June 30, 2026
NERD
I’ve been watching a TV show “Mr. Robot” since last week, and it’s my second time I’m watching this show. I love this show, this show…

By Muhammad Bilal
3 min read
I've been watching a TV show "Mr. Robot" since last week, and it's my second time I'm watching this show. I love this show, this show inspires me, motivates me, encourages me. I feel connected to this show, like Elliot, I find myself to be an introvert too. I hate to argue with people, I live in my own world, and just like Elliot I'm interested in cybersecurity.
There is a scene in Mr. Robot where Elliot hacks Michael Hansen _(Elliot's Psychiatrist Dr. Krista Gordon's Boyfriend). F_or that, Elliot run a script to generate password wordlist, that triggered me. When first time I watched this, it was totally entertainment but this time when I'm learning python, it hit me that how can I build my own tool to generate wordlist based on user information? When I did little bit research there are also many tools available on Github, and most famous tool is CUPP. It's a mature and well-known tool, but instead of using existing tool I tried to create my own version.
I spend entire month on practicing python, at start I created small scripts basic recon simulator, port scanner, firewall simulator and many others. But this time I challenged myself to think out of the box and build my own version of CUPP. A tool that generate password based on user provided information.
On 24 June 2026, I started programming my tool. I spend almost two days on building the blueprint of tool, there are a lot of questions which blowing up my head like how user interact with this? how will this tool respond? how will this generate password? how will password combination works? how will it save password? and many others. I failed a lot, faced too many errors, I never ever face errors like I face this time.
After spending two days and a lot of failure I finally see some success in my mission. The tool started to generate basic combination. Now times come to go hard on it, I started to research, read documentation, articles and program my tool. Today finally I completed version 1.0 of the tool.
I discuss idea of tool with my friend and he called me "nerd", he say when there are many tools already exist then why need to create new. But my thinking is to enhance my python skills and understand the workflow through creating not just using someone else tool. So I named this tool "NERD" based on my friend's opinion of me. You can find the source code on Github if you're curious.
Version 1 is basic, it asked user information (first name, last name, nick name, date of birth, mobile number, country, city, pet name, partner name, child name, and anything extra favorite movies or shows or ID number) and based on this information, the tool performs. First, the tool create different variations (lowercase, uppercase, capitalize) of important fields like first name, last name, nick name, pet name.

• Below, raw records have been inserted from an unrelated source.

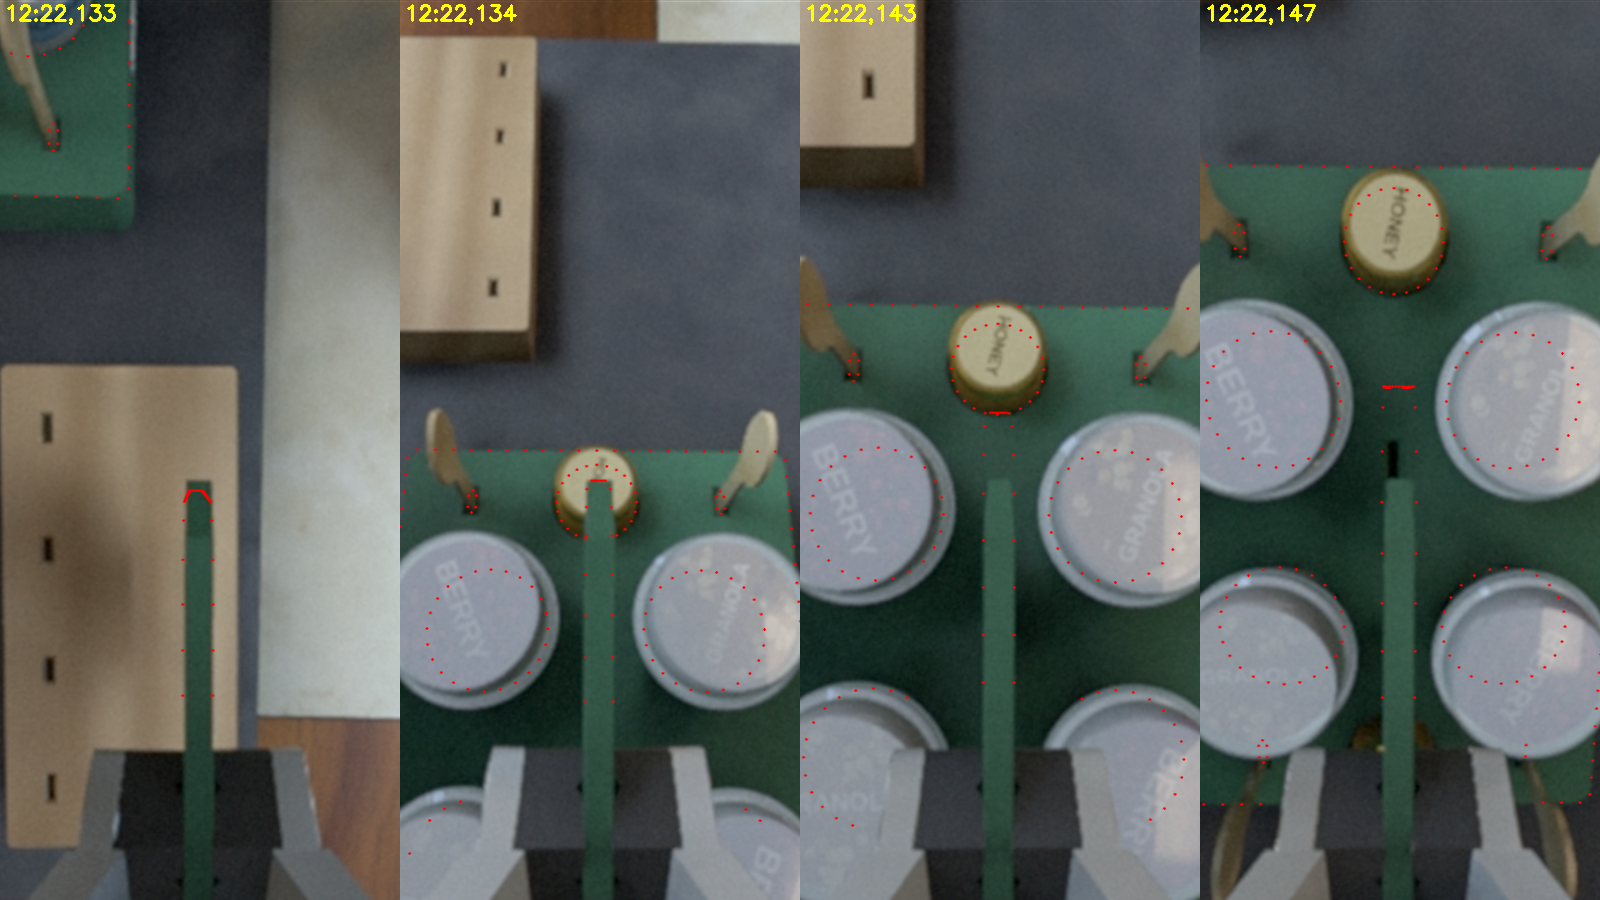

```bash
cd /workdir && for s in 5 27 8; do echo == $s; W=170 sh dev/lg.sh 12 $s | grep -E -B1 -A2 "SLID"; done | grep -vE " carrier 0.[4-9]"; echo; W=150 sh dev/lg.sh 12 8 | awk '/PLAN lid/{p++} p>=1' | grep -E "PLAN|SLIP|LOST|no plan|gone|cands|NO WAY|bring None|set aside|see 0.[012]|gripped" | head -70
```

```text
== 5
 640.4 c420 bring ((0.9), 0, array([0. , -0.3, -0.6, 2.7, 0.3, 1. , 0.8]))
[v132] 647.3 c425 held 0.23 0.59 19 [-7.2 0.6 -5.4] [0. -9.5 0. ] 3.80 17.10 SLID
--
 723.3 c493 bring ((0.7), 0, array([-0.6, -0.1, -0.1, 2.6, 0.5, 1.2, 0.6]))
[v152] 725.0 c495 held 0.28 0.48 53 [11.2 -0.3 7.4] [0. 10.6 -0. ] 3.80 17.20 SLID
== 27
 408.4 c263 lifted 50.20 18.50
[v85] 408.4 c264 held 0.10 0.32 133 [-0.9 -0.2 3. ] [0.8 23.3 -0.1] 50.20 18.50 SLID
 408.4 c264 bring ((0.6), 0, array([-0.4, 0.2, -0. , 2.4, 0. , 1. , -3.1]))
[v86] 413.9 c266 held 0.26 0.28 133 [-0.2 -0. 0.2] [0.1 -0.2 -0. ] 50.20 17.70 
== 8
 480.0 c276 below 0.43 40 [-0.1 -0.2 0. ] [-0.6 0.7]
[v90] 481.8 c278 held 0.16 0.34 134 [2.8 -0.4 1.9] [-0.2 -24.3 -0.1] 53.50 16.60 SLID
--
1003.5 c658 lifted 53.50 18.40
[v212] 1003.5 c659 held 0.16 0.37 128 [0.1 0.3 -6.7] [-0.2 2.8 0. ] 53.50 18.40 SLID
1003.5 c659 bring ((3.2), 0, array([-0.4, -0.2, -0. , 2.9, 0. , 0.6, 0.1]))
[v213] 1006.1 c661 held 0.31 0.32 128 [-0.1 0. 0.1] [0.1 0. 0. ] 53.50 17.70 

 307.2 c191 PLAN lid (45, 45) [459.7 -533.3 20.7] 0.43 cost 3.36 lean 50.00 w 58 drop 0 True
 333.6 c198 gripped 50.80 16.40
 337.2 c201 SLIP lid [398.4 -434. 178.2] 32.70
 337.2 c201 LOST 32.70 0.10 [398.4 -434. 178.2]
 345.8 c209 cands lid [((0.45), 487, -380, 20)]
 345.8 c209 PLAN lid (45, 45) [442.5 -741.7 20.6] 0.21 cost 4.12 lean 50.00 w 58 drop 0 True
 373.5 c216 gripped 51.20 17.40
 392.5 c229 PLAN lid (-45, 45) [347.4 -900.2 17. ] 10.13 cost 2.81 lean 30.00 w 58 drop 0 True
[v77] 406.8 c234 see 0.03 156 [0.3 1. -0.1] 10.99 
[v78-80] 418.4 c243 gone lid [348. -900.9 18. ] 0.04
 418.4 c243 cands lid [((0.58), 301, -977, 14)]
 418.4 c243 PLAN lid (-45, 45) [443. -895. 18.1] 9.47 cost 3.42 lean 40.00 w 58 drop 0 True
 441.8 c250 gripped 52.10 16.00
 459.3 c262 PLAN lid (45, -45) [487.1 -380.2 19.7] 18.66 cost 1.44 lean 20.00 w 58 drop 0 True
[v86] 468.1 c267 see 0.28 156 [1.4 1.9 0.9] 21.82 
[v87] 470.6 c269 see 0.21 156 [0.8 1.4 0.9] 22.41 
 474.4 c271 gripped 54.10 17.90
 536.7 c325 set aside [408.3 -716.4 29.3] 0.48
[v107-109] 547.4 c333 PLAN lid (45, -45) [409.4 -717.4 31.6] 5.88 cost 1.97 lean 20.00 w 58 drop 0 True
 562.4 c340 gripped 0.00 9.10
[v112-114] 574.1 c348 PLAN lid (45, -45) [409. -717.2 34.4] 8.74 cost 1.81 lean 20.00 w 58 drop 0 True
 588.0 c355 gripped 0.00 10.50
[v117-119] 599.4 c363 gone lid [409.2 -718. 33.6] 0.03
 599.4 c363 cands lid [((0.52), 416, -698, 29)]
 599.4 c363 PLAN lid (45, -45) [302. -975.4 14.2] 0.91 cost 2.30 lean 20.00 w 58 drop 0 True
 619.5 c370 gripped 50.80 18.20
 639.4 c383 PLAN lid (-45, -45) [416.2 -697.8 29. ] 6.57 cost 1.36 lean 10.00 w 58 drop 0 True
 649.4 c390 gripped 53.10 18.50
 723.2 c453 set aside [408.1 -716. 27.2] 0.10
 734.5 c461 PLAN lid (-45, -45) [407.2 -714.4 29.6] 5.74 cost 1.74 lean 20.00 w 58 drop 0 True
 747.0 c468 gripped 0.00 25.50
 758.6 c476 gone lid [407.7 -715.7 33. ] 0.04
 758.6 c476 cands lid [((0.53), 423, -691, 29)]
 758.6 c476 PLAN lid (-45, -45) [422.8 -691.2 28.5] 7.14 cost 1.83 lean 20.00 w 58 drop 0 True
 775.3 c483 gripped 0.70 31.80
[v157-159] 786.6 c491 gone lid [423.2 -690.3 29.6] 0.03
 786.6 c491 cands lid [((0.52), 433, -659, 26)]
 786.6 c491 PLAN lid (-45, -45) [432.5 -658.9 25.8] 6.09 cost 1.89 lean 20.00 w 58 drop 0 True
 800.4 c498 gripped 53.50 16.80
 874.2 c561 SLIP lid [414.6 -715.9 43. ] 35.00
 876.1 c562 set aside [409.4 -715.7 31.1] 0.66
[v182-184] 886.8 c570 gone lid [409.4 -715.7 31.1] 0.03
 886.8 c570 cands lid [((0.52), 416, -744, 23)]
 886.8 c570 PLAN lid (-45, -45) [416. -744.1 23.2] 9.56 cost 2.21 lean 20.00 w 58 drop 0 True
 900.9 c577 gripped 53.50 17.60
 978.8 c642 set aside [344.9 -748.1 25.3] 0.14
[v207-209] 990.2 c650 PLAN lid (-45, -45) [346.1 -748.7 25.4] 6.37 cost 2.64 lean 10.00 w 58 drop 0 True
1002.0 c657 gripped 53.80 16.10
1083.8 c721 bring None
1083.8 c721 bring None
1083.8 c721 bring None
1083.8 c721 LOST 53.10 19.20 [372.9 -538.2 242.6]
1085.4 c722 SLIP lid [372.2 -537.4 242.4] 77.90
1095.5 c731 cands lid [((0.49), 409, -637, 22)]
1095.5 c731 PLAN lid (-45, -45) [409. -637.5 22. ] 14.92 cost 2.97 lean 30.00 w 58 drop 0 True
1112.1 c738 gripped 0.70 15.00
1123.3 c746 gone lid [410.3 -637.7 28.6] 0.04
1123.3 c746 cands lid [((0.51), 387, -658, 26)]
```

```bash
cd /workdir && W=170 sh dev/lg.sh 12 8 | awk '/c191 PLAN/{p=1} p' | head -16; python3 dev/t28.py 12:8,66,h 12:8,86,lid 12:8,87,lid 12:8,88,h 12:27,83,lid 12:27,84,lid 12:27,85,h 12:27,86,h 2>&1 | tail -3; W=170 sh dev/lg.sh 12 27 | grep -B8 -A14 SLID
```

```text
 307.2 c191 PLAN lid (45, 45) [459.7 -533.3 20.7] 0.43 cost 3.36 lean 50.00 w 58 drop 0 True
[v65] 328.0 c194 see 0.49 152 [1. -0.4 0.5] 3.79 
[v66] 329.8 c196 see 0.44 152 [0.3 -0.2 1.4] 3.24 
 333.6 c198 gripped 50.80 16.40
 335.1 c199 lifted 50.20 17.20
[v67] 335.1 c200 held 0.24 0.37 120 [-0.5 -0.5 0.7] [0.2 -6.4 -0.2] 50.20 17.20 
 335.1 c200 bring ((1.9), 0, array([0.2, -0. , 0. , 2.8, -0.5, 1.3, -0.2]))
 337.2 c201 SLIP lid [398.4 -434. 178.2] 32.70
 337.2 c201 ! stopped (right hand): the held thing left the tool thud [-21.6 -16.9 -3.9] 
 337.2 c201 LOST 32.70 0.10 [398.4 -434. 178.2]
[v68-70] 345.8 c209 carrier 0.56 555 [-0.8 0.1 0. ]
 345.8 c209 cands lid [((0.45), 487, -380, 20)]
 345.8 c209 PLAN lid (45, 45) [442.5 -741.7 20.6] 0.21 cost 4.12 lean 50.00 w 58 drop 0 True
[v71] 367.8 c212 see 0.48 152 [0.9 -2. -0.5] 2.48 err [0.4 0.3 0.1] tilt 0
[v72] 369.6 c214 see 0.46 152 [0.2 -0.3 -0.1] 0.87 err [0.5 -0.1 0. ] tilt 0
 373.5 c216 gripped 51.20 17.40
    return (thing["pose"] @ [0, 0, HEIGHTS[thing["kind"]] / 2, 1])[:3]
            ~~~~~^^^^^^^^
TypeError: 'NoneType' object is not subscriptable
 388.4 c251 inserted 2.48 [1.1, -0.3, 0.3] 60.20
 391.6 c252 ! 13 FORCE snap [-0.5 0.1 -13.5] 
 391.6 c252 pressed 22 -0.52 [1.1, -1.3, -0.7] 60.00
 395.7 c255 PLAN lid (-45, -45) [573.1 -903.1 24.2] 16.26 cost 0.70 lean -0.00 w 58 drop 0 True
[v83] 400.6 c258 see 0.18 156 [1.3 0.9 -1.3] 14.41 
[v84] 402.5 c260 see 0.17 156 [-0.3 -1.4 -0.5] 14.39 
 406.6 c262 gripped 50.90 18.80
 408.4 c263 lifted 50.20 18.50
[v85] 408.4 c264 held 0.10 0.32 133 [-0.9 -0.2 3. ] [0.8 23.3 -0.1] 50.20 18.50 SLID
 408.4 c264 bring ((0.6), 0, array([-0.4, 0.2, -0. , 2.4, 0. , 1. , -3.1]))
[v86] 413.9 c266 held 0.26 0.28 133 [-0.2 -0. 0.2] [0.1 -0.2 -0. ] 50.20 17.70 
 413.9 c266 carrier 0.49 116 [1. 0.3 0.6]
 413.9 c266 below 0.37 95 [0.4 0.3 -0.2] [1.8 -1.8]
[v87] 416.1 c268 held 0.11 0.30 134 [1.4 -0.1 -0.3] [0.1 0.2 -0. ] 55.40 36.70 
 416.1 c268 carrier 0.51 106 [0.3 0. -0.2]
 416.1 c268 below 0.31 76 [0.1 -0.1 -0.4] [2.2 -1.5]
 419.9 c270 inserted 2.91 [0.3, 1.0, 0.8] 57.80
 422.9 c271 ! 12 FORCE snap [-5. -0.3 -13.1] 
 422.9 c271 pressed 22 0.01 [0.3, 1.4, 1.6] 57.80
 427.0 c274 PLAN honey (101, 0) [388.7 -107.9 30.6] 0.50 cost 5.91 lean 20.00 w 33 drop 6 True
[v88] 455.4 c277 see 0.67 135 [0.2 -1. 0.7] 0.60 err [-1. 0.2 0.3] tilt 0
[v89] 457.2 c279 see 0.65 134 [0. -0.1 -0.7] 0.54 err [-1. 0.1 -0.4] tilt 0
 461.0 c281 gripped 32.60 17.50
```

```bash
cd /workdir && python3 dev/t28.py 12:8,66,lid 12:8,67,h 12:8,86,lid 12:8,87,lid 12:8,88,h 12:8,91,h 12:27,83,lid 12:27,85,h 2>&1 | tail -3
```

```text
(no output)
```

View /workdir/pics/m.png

After that it split important fields into prefixes like if first name is "Bilal" then it split into "B, Bi, Bil, Bila, Bilal) same for other important fields. Then the tool splits numbers (date of birth, mobile number, id number, social security number and other common numbers). After this tool add symbols and generate different combinations and store them in txt file.
For now tool is generating almost 200K+ password which is quite a lot, But this is just initial release, I'm continuously updating the code and trying that tool generate most accurate password and reduce the total numbers of passwords so it will become easier to figure out the right password. You can share your ideas to improve this tool at my email "heyyitswhite@gmail.com".
My goal was never to replace CUPP or claim that NERD is better. This entire process is just for learning new concepts and doing experiments. During this experiment I fight with bugs and error and actually that help, I have full control to try AI tools (Claude, ChatGPT, Gemini) which can create far better than what I built. But I did everything my own by following simple formula "Fail, Fix, Learn" and it worked I learned a lot through every design decision — from collecting user information and generating word variations to building password combinations, removing duplicates, prioritizing likely passwords, and organizing the output.
NERD is not the only tool that I've built. Before this, I've create several other tools and automation scripts (firewall simulator, recon simulator, keylogger, image compressor any many others). I'm documenting my journey in a github repository called PyVerse, where you can find files source code and resources from where I learn.
Version 1.0 is only the beginning, and I'm excited to keep improving it as I continue my journey toward becoming a penetration tester. If you have ideas, feedback or just want to say hello, I love to hear from you. Thanks for reading.